I have tried every update and fix I could find. Resetting everything and reloading only some of the processes. Nothing would fix it. I tried starting from scratch several times and having nothing but the zwave only. It would still lock up. The C-8 is buggy and no firmware updates have fixed it.
Then I found Rebooter code so I can set it to reboot every day at 2am. Now it never locks up and works flawlessly.
I imagine every other C-8 owner has this same problem.
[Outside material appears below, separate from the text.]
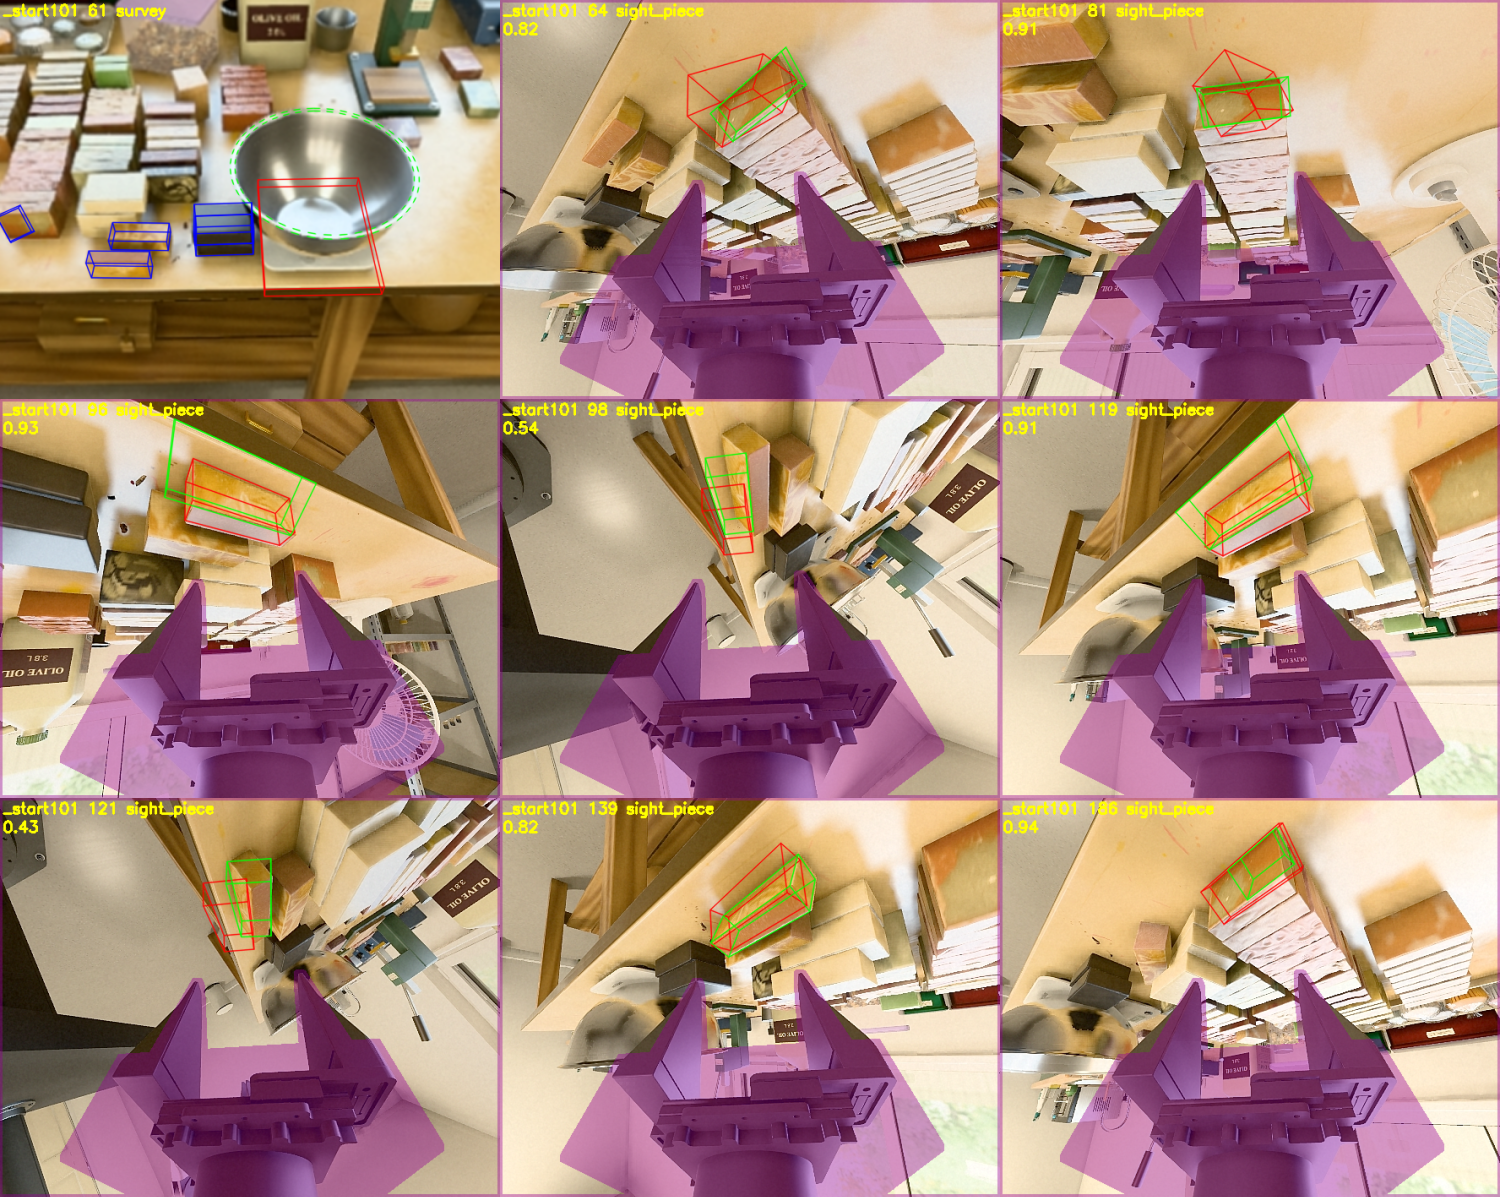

Use this app to fix it.
I just wanted to share so others can fix theirs.
I have mostly Zwave (lights, fan, switches, door lock), 1 hue, tailwind q3 for the garage door, 2 ecobee thermostats, and a timer rule to turn on outside lights.

Hubitat should really add an auto repeatable reboot function to the native settings to fix these issues so you dont need a separate app. It is the only way to prevent it from locking up.

hubitat-rebooter/README.md at master · dcmeglio/hubitat-rebooter · GitHub

These symptoms are not normal. There is probably something wrong in your configuration. I haven't had to reboot any of my hubs for quite some time, other than updates. I'd start looking at logs, seeing if I had any Zwave ghosts, using older Zigbee devices that do not play well with the newer Zigbee chip in the C8.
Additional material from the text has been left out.